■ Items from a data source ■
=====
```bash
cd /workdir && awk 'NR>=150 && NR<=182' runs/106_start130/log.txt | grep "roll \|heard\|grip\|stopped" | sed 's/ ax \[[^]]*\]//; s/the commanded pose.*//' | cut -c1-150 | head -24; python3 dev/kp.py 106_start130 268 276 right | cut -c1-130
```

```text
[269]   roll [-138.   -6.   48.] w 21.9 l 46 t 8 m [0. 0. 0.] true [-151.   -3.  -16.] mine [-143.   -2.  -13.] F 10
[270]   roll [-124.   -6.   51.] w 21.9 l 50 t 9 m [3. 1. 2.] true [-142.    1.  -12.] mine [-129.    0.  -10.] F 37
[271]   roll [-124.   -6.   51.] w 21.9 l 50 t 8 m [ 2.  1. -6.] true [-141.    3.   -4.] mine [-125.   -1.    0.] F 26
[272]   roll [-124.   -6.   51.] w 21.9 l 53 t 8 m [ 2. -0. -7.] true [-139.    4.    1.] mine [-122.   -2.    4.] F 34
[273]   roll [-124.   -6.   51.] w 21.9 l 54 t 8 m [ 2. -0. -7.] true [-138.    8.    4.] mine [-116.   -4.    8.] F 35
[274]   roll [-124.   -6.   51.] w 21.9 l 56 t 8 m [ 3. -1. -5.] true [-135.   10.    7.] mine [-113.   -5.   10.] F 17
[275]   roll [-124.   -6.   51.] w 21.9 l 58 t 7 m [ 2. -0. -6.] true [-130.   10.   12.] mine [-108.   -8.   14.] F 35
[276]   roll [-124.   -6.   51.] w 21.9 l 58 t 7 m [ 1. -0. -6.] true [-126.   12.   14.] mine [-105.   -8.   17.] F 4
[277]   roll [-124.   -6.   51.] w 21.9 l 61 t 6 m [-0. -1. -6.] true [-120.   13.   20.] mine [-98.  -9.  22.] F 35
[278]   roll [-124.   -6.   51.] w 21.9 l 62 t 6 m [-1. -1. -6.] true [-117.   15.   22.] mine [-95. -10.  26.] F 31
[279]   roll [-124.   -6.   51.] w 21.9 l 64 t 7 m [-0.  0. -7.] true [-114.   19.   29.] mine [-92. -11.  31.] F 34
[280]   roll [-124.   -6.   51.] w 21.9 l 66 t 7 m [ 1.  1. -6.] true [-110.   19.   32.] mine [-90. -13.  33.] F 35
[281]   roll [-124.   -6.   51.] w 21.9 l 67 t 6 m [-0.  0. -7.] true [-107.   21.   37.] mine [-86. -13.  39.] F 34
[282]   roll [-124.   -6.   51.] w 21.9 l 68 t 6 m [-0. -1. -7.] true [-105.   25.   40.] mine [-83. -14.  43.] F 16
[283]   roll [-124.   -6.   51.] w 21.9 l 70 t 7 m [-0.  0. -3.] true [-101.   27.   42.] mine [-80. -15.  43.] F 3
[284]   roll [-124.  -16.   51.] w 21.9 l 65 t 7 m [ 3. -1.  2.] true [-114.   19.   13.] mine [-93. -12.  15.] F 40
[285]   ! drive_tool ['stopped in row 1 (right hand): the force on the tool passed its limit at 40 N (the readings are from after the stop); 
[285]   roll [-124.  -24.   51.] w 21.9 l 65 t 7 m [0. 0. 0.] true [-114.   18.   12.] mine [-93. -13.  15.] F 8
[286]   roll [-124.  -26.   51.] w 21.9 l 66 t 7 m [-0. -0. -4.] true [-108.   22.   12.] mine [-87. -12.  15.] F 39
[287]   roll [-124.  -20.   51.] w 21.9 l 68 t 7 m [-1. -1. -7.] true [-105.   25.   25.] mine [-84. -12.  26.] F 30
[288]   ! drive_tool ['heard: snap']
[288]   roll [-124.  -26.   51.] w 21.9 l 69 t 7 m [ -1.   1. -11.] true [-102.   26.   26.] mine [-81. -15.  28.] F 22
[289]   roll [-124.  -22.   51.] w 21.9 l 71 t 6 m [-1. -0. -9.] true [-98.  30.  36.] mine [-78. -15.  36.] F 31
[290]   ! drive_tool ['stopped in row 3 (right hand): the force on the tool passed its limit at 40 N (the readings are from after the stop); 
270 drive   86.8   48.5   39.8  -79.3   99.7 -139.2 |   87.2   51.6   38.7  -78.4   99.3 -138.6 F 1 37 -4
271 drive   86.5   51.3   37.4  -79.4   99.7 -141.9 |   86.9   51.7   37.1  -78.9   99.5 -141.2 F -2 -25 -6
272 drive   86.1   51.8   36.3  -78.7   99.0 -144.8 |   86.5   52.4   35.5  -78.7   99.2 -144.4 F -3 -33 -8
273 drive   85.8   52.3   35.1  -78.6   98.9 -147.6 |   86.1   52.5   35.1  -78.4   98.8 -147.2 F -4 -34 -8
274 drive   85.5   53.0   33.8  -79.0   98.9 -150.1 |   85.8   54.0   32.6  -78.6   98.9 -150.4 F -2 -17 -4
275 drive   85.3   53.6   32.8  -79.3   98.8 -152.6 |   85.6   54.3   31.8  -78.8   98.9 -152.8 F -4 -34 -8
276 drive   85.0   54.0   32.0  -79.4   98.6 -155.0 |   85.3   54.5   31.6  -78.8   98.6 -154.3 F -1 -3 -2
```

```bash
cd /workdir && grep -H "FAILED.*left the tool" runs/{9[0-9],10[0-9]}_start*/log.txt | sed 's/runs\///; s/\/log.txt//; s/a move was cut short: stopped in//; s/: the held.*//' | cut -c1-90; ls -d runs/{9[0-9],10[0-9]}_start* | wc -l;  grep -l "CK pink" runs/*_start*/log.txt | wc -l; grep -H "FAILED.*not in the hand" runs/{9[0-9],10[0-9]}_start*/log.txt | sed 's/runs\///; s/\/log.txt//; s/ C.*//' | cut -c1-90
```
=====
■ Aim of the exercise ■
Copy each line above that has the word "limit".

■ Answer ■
[285]   ! drive_tool ['stopped in row 1 (right hand): the force on the tool passed its limit at 40 N (the readings are from after the stop); 
[290]   ! drive_tool ['stopped in row 3 (right hand): the force on the tool passed its limit at 40 N (the readings are from after the stop); 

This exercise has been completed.